I Could Feel Their Sadness
This Sunday I walked into church and found out a family that normally sits in front of me just lost their 9-month-old daughter. What do you do in this situation? What can you say? As I offered my condolences and prayed with the couple, I could feel their sadness and pain, knowing it was just a small portion of what they were going through.
I love my family. They are precious to me. I know I would be devastated if I was in their shoes.
Uncomfortable With Pain
Most of us are uncomfortable with pain. We avoid it for ourselves and don’t like to enter other people’s problems. We don’t like them being sad, so we try to move to them to the truth: God is good and He will redeem the situation. While I believe those things to be true, when we avoid the pain, we can’t fully embrace God’s redemption.
To close our hearts to pain will also close our hearts to joy. We don’t have a hot and a cold valve for our hearts. There is only one switch. If we turn it off for pain, we lose its ability to feel the good.
As we look at the Psalms, we see over and over again passages that describe the fear, anxiety, or frustration someone is feeling. The pain was being expressed, and God has no problem leaving that in the Bible.
Moving Past Pain
Just like we shouldn’t avoid our pain, we shouldn’t live in our pain either. Our expressions of loss and anger must be tempered with the awareness of God’s goodness and willingness to act on your behalf. If we hold onto the hope in God, we can confidently enter our pain and other people’s pain knowing we will not get stuck there.
Another look at the Psalms, we see this abrupt turn in most chapters where the author throws in a “but”. I don’t understand what is going on, BUT I will trust in my God and His unfailing love. I may not know what is going on in my world, BUT I know that my God is above all those things and He is good.
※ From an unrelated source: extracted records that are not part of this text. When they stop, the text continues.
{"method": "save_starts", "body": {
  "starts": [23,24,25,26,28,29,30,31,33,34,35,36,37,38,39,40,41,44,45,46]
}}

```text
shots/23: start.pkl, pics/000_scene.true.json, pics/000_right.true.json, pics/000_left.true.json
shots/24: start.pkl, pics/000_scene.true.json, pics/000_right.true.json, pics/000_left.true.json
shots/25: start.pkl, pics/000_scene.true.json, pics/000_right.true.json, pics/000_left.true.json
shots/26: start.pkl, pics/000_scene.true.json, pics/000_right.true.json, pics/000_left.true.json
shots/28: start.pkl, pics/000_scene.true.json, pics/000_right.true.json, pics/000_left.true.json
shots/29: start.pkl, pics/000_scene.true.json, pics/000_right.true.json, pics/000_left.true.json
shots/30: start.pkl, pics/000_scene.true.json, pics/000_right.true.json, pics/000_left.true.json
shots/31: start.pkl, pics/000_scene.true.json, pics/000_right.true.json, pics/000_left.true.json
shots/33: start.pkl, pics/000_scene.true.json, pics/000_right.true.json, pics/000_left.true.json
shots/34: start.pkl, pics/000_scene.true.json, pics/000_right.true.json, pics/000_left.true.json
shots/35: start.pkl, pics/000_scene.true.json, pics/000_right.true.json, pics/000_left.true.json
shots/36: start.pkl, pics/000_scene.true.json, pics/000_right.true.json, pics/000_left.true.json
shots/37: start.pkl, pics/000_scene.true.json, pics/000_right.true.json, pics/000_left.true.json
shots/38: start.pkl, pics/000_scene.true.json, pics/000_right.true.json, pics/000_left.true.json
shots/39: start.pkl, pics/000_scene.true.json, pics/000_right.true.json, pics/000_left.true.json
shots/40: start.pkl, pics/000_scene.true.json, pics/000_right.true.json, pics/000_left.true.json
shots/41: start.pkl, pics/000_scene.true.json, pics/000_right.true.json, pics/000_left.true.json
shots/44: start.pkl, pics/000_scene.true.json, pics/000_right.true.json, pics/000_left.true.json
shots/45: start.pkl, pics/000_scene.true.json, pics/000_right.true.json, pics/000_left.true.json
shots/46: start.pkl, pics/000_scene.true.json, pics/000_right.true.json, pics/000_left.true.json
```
Entering Other People’s Problems
On this past Sunday, since I did approach this couple to pray with them and feel their pain, I got to experience something else. Instead of being left in the tears and sadness that came while praying, during worship the peace of God flooded over me.
Although I know very little of this couples’ story other than the sit in front of me, I was overwhelmed with the hope for their future. I felt that they would be a pillar of hope for people around them. While they were in pain now, I felt their lives would be marked with joy.
Entering into their problems with just a hug and a pray, I was opened up to the grace of God for myself. His promise is to give peace that surpasses all understanding. We can never make sense out of the death of a 9-month-old girl, but God can overwhelm us with His goodness. The only way to get to these deeper levels of God’s goodness is our willingness to enter into other people’s pain.